Which Number Is Bigger, 3.14^π Or π^3.14? Here’s How To Solve It

Now, other than being annoyed that this is being asked for an entry-level job at a gas station, what’s the answer? Don’t worry, we don’t expect you to work it out by hand – or at all, actually. Thanks to a useful mathematical rule, you can pick the right answer almost immediately – no pen, paper, or pocket calculator necessary.

So, what’s the rule? It’s that, generally, exponentials beat multiplication. This is the area of math known as asymptotics, which deals with the behavior of functions as the numbers they act on shoot off to zero and infinity – and there’s a whole hierarchy of how fast they grow that student mathematicians have to work into their muscle memory before they can graduate.

It goes like this: assuming x and n are positive (the other cases aren’t too difficult to adapt), we have the slowest growth being… well, technically the slowest growth comes from a constant function, because it doesn’t grow at all. After that, however, we have logarithmic functions as the slowest growing: they do tend to infinity, but they get there really, really slowly.

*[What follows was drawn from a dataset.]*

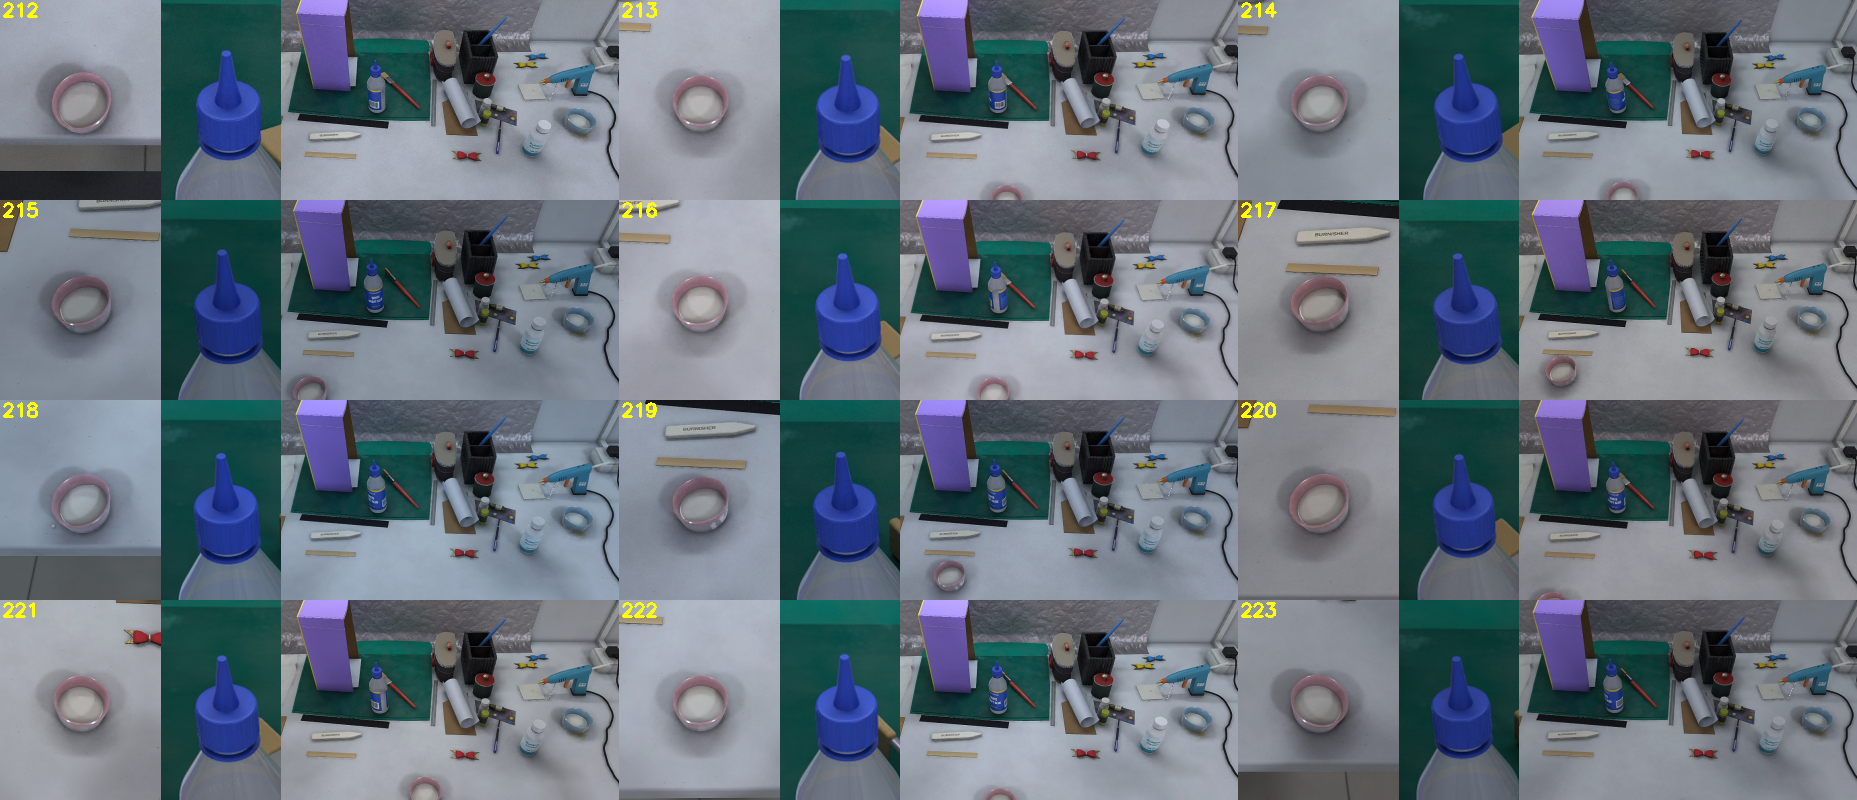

Then there’s linear functions: nx. Basically, these are functions where you’re just doubling the input, tripling it, or suchlike. It’s technically a polynomial, so it’s often absorbed into the next category: polynomial functions xⁿ – things like x², x³, x^3.14, x^π (put a pin in those last two).

Next come exponential functions – here we swap around the polynomials to get n^x.

And finally, we have factorials: x!, or x multiplied by every number below it (shut up, math nerds, we’re ignoring the gamma function today).

Now, that’s not an exhaustive list – factorials can actually be beaten by, say, x^x, for example – but it’s the basic setup. And we can use this to figure out the answer to the original question: we can see that generally, n^x grows faster than n^x – or to put it another way, whatever is in the exponent has more of an effect than whatever is in the base. 

And since pi is greater than 3.14 – even if it’s only by less than two thousandths – that means the expression with π as the exponent is going to win.

Now, a caveat before you start busting this rule out willy-nilly: it doesn’t work below e. Try the same trick with 2 and 2.5, for example, and it reverses: we have 2^2.5 = 5.66, but 2.5² = 6.25.

Nevertheless, for this job interview, the general rule holds out. And if you’re wondering what the answers really are, we can finally prove our case: 3.14^π = 36.404, while π^3.14 = 36.396. They’re close, but the greater exponent has clearly won out. What’s our starting salary, boss?